A full JavaScript library running inside of Node, and it was like 0.0.30 or something
like that. Not only did I have YUI 3 running on Node but I had... I have no idea why that
threw over one. But I had YUI 2 running on Node, and it was actually rendering server
side HTML and ***. It was a complete prototype, it was a total *** hack.
I think that also changed the way that we looked at things because now we were no longer
just working with web browsers. This technology showed us that we could be using our tools
in all of these different places. It opened us up. I mean now we've got Arduinos, we've
got NodeCopters, and we've got that new Tessel that came out. Have you guys seen that little
device? It's got Node built in to the damn hardware. I mean how could we have seen that
in 2010? I knew that I loved this thing so I wanted to keep pushing it.
One of the other things that happened in 2010 which was that slide there, that was our first
official pull request to YUI 3 and it was for *** editor of course. But that one
was a big thing because we had never had someone contribute code before. Besides at Yahoo,
we had never had someone contribute code to YUI before that point because they couldn't,
we didn't give them the damn source code. Internally Yahoos could do it but no one in
the public could, and that guy was in the public, he wasn't a Yahoo. So that's the first
official pull request for YUI.
How *** cool is that? I mean come on. We went all those years being completely isolated
and hidden behind. Nobody knew what we were doing. We were taking out there, we were like
here, this is our stuff, if you like it, *** help us. So far it's going really, really
well. If you guys can't read that, there it is. 9/10 of 2010 at like 4am. I don't know
what the *** he was doing up at 4am besides... I'm the only one that's up at that time.
But at that point everything just completely changed for us. We started hiring more people
into the team that had the experience in open source, because at the time not a lot of people
knew how open source worked. GitHub changed that even more because it made it even easier,
because back in the old days it was a *** nightmare to get code into somebody else's
stuff. It would take months and months and months to get a patch, it would take sometimes
years to get new features. Now we're able to do it with a push of a damn button, it's
like oh my God.
We switch around to 2011, and this one right here, this is one of my personal favorites.

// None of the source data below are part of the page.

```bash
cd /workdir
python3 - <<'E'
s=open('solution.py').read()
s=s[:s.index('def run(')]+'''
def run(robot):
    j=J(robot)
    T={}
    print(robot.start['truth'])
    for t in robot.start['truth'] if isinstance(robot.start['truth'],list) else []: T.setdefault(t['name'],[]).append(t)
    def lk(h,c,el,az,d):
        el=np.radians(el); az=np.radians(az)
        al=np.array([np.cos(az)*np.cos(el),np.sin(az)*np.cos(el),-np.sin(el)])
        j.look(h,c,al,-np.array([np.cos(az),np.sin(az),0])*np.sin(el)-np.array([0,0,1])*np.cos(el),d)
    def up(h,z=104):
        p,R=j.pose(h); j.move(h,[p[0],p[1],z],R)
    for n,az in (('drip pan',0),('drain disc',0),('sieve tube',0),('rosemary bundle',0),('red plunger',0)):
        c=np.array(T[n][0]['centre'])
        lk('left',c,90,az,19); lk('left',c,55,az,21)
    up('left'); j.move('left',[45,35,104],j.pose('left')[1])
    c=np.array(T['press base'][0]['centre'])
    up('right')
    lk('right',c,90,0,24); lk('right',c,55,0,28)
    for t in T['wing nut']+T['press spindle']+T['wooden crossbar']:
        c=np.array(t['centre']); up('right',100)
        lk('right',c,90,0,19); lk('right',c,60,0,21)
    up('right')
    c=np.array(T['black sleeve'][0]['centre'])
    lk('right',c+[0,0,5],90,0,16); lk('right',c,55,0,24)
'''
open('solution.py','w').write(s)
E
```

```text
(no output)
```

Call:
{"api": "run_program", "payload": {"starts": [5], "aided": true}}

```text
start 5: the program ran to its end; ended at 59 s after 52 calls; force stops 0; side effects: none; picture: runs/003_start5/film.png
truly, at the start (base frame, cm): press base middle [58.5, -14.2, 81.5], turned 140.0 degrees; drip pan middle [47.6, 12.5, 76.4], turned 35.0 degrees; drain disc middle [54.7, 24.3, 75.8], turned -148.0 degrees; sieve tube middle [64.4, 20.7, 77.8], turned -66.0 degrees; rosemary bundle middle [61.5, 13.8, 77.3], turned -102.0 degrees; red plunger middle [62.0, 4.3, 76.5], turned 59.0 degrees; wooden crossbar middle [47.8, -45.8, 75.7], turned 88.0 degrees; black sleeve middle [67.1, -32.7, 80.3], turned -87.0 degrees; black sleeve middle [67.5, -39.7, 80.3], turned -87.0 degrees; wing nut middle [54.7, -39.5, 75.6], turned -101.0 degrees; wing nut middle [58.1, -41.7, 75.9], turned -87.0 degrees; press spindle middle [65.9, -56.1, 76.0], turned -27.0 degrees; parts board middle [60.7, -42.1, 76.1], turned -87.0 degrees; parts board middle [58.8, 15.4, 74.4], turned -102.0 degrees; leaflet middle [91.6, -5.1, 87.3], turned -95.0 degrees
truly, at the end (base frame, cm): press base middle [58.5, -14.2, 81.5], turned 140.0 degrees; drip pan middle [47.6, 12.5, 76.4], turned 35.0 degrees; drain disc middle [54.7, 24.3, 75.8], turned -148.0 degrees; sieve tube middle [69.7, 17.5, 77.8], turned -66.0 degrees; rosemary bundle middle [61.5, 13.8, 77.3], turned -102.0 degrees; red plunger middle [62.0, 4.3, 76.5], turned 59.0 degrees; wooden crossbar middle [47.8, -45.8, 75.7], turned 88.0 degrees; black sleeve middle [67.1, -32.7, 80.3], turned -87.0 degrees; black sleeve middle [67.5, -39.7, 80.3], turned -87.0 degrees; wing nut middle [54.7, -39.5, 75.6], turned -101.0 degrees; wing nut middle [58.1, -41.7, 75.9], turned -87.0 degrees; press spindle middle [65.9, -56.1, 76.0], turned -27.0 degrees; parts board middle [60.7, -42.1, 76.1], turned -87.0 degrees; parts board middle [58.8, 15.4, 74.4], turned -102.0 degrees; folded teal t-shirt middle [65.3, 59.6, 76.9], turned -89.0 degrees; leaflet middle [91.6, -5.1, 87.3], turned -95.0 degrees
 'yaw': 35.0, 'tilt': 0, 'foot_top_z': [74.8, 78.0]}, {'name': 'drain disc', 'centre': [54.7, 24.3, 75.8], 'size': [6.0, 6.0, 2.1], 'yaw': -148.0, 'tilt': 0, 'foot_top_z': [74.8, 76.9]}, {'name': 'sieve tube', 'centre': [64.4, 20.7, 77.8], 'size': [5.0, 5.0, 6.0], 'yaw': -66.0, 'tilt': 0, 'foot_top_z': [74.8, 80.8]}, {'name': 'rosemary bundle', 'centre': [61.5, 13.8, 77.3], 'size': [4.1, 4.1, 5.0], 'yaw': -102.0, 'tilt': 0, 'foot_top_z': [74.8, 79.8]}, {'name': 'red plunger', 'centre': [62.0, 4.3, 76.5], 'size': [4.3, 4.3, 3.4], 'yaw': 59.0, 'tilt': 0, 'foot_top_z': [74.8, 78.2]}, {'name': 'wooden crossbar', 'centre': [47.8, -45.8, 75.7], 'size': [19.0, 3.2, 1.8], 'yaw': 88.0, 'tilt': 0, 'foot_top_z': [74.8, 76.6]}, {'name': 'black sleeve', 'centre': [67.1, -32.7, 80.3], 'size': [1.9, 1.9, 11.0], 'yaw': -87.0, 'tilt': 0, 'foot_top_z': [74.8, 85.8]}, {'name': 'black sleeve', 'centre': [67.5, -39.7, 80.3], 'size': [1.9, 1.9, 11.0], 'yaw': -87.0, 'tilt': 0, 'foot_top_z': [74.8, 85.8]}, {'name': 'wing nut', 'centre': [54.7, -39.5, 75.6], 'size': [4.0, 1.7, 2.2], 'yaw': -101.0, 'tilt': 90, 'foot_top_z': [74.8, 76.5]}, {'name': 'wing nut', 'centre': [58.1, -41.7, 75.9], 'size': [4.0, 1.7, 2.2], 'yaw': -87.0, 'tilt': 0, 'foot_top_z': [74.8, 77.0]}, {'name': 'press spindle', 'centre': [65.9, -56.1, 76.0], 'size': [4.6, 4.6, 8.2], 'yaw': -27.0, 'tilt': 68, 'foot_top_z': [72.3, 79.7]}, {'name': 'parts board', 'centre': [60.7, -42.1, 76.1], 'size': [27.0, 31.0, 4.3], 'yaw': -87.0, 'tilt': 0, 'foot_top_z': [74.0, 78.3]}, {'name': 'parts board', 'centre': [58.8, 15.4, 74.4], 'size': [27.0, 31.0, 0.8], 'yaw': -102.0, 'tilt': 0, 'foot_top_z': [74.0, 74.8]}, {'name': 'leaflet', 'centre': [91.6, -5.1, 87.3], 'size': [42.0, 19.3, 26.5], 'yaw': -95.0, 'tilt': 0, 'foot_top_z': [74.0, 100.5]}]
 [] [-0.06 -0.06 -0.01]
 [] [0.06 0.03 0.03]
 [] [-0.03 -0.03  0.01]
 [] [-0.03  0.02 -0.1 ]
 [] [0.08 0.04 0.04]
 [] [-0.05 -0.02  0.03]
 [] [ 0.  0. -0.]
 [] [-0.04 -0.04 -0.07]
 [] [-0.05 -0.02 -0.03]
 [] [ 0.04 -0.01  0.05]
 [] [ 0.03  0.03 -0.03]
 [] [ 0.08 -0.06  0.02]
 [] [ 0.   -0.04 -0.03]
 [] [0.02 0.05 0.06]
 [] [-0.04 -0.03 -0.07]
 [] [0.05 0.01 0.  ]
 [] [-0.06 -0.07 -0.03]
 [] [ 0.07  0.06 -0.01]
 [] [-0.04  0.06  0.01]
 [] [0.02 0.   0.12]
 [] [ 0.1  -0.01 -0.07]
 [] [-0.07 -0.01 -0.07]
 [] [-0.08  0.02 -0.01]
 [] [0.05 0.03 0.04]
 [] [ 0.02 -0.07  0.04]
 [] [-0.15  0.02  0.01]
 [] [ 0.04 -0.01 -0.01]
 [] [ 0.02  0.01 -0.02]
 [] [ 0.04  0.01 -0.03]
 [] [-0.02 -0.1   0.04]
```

Where the hell is Eric? Okay, I wasn't looking. There's Eric. Eric shows up in 2011. Now you
know why this one's important? I just get crickets man, come on. Somebody. He is our
first contributor to YUI that was hired to the YUI team from his work in the public.
He had never been at Yahoo before, he was not an internal transfer, he was a community
member that was actually working with the public and was so good at what he did we wanted
him to come work with us. That's *** cool, right? I mean come on, wake the hell up!
[laughter]
Jeez! I know it's early but damn, it's 10 o'clock, it's noon for me! I've had like two
coffees already, I've been here since 5am. Wake the *** up!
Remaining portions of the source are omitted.